December 10, 2012

Any post-mortem on the failure of the U.S. Senate to ratify the Convention on the Rights of Persons with Disabilities on December 4 will point to the efforts of people like Rick Santorum to keep enough Senators from voting in favor of the treaty to miss the requirement for two-thirds approval.

Santorum expressed several concerns with the treaty language, including a clause protecting the “best interests of the child.” Before the vote, Santorum wrote a column headlined “This Treaty Crushes U.S. Sovereignty” in which he raised what he saw as the potential impact of the treaty on his daughter: “In the case of our 4-year-old daughter, Bella, who has Trisomy 18, a condition that the medical literature says is ‘incompatible with life,’ would her ‘best interest’ be that she be allowed to die? Some would undoubtedly say so.”

Santorum was not alone in opposing the CRPD on grounds of threatened sovereignty. The Home School Legal Defense Association argues that ratifying the treaty will allow the United Nations to determine the number of handicapped spaces required for parking at one’s church. Others claim that the treaty requires mandatory monitoring of children with disabilities and will “force America to sanction sterilization or abortion for the disabled – at taxpayer expense.”

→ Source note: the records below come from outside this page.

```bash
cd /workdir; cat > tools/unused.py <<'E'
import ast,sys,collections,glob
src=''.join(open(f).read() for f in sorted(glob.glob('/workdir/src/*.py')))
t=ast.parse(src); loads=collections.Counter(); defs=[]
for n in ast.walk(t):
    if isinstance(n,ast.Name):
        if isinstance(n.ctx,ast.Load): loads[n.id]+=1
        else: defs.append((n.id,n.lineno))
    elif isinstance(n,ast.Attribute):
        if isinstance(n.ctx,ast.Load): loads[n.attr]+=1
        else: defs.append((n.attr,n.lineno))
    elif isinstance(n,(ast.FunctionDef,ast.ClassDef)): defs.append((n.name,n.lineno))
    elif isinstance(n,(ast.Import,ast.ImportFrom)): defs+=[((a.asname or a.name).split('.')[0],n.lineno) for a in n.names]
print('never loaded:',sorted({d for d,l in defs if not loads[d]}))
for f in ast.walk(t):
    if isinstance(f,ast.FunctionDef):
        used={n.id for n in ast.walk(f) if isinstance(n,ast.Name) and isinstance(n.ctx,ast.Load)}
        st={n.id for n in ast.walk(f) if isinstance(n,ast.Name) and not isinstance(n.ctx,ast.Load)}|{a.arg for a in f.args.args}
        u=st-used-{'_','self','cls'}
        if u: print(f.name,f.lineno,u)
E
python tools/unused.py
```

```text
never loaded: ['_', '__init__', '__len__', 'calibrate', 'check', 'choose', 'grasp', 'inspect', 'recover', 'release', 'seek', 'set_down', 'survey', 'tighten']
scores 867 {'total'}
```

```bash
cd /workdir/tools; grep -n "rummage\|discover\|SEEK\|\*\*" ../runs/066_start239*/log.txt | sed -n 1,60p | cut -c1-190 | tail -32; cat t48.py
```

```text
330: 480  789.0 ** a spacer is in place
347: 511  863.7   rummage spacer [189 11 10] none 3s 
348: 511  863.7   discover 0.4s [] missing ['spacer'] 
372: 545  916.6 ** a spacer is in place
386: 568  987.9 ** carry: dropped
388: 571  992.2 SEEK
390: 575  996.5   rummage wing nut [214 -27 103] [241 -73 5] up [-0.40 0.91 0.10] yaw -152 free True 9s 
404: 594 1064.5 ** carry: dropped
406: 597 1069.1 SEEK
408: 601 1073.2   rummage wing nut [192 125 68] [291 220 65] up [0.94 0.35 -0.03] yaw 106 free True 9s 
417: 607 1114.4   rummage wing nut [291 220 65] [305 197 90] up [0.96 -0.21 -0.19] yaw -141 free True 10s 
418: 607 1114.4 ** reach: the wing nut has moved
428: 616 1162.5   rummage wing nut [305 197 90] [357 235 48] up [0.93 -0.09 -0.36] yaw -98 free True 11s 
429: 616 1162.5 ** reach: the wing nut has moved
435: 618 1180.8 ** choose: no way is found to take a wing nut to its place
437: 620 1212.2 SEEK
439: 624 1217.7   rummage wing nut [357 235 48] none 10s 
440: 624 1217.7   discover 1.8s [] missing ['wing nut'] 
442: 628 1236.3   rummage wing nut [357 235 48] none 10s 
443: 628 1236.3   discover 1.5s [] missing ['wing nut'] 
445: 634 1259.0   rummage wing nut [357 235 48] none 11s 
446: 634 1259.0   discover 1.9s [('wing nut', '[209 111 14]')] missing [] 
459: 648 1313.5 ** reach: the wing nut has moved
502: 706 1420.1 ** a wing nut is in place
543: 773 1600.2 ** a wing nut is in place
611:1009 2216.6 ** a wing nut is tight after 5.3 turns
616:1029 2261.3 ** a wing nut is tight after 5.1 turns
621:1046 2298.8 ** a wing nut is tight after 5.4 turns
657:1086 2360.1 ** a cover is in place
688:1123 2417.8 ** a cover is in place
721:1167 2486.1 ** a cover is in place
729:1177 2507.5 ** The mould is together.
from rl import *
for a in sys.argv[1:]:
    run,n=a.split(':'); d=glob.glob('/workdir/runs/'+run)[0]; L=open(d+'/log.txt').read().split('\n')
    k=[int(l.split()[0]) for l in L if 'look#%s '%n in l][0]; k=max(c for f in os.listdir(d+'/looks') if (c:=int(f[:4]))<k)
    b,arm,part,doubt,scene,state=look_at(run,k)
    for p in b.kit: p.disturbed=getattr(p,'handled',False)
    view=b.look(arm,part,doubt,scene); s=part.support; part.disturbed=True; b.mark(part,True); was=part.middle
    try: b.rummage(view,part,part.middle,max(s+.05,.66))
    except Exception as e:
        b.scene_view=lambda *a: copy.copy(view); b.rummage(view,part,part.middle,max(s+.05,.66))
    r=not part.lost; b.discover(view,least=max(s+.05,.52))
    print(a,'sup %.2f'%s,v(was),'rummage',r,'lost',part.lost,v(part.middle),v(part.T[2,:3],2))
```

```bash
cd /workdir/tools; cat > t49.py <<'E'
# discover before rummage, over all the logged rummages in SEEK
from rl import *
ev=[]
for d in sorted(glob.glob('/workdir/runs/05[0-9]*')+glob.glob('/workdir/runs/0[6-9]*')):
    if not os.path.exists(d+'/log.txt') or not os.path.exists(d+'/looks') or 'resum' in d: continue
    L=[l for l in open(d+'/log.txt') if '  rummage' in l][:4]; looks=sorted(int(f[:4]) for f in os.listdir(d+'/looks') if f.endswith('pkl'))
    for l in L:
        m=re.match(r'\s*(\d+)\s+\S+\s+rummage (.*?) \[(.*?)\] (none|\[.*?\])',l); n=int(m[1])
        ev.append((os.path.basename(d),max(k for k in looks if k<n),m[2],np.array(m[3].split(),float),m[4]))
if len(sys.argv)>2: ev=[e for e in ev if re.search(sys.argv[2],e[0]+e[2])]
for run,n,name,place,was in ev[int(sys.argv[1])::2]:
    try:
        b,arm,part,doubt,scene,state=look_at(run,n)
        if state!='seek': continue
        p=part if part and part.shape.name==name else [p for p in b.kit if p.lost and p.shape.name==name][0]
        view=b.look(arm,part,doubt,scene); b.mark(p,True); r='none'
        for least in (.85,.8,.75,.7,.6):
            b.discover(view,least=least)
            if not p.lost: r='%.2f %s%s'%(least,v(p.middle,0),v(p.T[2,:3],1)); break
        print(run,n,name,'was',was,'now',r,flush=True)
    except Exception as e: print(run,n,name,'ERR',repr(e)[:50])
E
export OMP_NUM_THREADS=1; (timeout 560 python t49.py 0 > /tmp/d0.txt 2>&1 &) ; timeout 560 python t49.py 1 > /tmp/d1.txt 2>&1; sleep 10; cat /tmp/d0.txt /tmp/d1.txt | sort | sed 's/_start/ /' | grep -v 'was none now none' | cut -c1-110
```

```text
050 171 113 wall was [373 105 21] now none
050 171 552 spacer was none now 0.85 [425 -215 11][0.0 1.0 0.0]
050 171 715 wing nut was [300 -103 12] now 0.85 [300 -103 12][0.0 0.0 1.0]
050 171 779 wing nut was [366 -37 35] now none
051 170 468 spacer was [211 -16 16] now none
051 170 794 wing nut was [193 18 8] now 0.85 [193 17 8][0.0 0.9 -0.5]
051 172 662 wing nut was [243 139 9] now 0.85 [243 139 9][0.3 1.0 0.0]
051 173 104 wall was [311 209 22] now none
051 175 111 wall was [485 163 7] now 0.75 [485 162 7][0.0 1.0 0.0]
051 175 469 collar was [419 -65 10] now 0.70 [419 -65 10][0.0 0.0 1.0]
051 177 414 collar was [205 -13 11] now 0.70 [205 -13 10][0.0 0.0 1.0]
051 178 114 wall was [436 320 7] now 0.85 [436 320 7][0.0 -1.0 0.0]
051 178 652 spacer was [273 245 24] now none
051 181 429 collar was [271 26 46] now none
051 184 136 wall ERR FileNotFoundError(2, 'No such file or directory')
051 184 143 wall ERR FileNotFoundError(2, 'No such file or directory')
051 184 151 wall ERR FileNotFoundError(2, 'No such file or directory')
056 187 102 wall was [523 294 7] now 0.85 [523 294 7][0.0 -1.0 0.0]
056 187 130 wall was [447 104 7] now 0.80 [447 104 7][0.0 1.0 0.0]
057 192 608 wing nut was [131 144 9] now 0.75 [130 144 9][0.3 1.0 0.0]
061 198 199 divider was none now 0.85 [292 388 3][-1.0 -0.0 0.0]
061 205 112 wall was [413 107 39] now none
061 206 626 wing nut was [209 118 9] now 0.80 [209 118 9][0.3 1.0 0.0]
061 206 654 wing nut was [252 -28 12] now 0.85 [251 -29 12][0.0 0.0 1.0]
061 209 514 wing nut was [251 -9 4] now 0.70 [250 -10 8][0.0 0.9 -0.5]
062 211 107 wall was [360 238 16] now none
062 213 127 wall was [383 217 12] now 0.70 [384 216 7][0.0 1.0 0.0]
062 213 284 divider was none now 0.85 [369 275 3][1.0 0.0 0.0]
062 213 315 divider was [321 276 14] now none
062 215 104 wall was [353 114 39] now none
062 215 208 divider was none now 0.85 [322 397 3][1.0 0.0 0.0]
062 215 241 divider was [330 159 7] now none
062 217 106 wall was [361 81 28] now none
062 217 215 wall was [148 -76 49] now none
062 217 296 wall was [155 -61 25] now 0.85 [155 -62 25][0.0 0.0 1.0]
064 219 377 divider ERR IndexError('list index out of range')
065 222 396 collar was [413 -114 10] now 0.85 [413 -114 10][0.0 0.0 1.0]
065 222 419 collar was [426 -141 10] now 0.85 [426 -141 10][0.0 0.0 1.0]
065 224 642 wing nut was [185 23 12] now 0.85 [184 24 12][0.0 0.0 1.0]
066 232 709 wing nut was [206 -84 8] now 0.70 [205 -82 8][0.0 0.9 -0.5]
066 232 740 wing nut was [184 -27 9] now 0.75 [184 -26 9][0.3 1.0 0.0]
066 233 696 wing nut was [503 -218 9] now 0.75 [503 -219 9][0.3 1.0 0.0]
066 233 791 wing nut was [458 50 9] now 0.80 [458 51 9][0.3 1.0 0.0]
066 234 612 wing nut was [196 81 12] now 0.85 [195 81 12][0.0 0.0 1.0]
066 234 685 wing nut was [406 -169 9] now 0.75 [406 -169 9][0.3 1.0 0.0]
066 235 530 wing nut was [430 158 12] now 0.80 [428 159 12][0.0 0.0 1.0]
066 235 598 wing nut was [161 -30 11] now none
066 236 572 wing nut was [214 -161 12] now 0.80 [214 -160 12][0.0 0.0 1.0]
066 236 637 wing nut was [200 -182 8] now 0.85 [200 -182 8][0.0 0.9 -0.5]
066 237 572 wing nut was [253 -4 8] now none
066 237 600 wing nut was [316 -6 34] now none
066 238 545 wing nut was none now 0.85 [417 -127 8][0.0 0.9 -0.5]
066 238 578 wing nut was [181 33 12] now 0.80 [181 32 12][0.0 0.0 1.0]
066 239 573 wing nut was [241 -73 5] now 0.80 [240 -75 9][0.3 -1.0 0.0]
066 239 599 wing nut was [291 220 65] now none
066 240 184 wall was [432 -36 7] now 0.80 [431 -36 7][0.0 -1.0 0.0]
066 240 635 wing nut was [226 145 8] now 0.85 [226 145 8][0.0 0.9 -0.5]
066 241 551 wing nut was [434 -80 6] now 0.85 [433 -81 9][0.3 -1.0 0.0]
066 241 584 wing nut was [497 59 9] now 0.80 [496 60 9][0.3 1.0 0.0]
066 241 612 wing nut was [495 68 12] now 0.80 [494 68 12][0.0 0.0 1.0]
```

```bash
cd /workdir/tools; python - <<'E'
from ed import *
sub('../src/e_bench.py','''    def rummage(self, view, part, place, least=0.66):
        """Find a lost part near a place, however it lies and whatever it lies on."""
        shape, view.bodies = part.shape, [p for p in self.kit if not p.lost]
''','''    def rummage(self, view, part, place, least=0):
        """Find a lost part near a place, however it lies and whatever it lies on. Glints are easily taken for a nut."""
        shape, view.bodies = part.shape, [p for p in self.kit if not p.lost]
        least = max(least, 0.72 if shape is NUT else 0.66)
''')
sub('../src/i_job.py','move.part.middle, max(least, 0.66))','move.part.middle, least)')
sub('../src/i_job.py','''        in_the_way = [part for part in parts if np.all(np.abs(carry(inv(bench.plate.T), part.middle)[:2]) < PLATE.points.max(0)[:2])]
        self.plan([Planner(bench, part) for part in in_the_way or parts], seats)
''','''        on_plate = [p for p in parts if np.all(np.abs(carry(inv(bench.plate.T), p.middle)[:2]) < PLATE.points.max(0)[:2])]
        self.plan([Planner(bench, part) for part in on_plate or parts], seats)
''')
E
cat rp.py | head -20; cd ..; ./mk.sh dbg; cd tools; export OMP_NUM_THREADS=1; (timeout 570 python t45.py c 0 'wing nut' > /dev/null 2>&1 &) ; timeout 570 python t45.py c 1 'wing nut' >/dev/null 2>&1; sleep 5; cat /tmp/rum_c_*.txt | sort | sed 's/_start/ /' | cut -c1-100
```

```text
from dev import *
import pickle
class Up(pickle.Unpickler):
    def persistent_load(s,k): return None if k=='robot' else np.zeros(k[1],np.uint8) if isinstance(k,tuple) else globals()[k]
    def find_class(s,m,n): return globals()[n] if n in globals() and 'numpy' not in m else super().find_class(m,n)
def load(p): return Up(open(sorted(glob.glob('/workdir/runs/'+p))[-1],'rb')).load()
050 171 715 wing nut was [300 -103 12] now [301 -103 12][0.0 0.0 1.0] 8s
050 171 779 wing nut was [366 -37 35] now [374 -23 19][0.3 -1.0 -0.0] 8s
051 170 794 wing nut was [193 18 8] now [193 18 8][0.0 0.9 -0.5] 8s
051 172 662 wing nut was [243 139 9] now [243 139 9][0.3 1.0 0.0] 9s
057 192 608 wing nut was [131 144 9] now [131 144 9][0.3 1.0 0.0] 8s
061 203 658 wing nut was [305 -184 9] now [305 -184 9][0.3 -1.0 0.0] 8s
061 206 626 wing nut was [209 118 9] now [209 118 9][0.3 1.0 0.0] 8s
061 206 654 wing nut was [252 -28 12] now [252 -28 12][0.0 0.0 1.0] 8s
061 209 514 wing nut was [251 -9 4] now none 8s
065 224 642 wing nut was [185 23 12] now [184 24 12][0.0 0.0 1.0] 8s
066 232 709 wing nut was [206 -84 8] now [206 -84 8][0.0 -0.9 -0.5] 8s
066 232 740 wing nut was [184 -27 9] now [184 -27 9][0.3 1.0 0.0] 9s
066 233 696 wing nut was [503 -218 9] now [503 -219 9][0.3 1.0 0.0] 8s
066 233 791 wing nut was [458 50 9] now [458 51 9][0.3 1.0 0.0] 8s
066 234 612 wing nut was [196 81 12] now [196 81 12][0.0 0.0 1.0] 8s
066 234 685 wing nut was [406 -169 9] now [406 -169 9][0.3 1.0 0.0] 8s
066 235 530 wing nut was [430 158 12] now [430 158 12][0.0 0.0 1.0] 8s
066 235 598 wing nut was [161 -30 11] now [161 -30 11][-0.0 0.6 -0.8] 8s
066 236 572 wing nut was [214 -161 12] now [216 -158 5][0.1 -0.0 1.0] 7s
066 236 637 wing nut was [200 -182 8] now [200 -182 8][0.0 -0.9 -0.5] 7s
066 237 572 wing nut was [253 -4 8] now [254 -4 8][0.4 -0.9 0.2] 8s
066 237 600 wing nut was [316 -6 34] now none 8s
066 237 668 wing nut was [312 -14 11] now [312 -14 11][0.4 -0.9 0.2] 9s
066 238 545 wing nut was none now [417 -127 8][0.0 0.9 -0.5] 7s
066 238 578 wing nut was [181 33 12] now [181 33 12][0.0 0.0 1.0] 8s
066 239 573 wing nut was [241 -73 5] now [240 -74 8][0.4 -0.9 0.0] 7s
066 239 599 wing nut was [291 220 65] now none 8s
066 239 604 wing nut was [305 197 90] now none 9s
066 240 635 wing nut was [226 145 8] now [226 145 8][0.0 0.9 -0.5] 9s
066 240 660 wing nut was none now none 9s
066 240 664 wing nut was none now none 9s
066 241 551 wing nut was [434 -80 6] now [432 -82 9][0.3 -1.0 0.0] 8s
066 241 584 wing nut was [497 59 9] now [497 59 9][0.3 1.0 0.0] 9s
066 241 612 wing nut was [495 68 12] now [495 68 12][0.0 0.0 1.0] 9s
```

Opponents had a clear and united message: the CRPD “poses a threat” to U.S. sovereignty. They portrayed themselves as protecting the U.S. from walking through the door of the international human rights treaty system and its concomitant obligations. The problem with that line of argument is that the U.S. already walked through that door 20 years ago, when the Senate ratified the International Covenant on Civil and Political Rights (ICCPR), a core international human rights treaty.

Two years later the U.S. ratified the Convention against Torture and Other Cruel, Inhuman or Degrading Treatment or Punishment, and the International Convention on the Elimination of All Forms of Racial Discrimination. The U.S. has been reporting on its human rights records to these UN committees for almost two decades. There is nothing new (or frightening) about it.

So opponents of the CRPD actually have 20 years of history to show how the US, bound to these and other human rights treaties, has been “crushed” by the treaty obligations. But the record shows there’s no truth to the claim.

The truth is much more mundane.

As a party to the ICCPR, every five years or so, the United States must report to the U.S. Human Rights Committee on its compliance with the treaty. The Committee looks at this official report, and at reports from nongovernmental organizations like Human Rights Watch, and then makes “concluding observations,” authoritative interpretations of the state’s obligations under the treaty. The process is no secret: you can see the 2006 US submission, as well as the Committee’s observations, here.

The Committee’s concluding observations can be specific (such as “The [United States] should ensure that any revision of the Army Field Manual only provides for interrogation techniques in conformity with the international understanding of the scope of the prohibition contained in article 7 of the Covenant”) or more general (such as “The [United States] should continue and intensify its efforts to put an end to racial profiling used by federal as well as state law enforcement officials” followed by a data request).

The U.S. then responds to these observations, sometimes documenting progress toward meeting the recommendations – many times, unfortunately, politely brushing them off. And then the process begins anew.

Ratification of the CRPD would result in a similar process.

When it ratified the ICCPR, as well as the other core human rights treaties, the United States made a declaration that its provisions are not judicially enforceable without implementing legislation. The US Supreme Court also said as much four years ago in Medellin v. Texas. So it is up to the executive powers of the president, congressional lawmaking, and state governments to see that US international legal obligations are met. Too frequently, sadly, they are not.

But international human rights treaties are valuable in other ways, through their symbolism and persuasive power. Currently 166 other countries are parties to the ICCPR. Members of this and other treaties, including the treaties against torture and against racism, must put their human rights record down on paper and present that record to the community of nations. And they must be prepared for the criticism of civil society and international experts.

One might hope that by ratifying the CRPD American policymakers would see the value in putting their record on protecting the rights of people with disabilities on paper. The U.S. has much to be proud of in that regard, having enacted the Americans with Disabilities Act in 1990, the first major national legislation in the world addressing discrimination against persons with disabilities. One might also hope that by ratifying the CRPD, American policymakers would be driven to adopt other measures and pass laws that would further protect people with disabilities, taking the advice of the experts and civil society who play a role in making states aware of their obligations under the treaty.

When the Senate returns to this treaty in the new Congress, it should approach arguments against ratification with caution. The U.S. is already committed to protecting human rights through its ratification of important human rights treaties. Opponents to CRPD missed that boat many years ago.

Ginatta is the U.S. advocacy director at Human Rights Watch.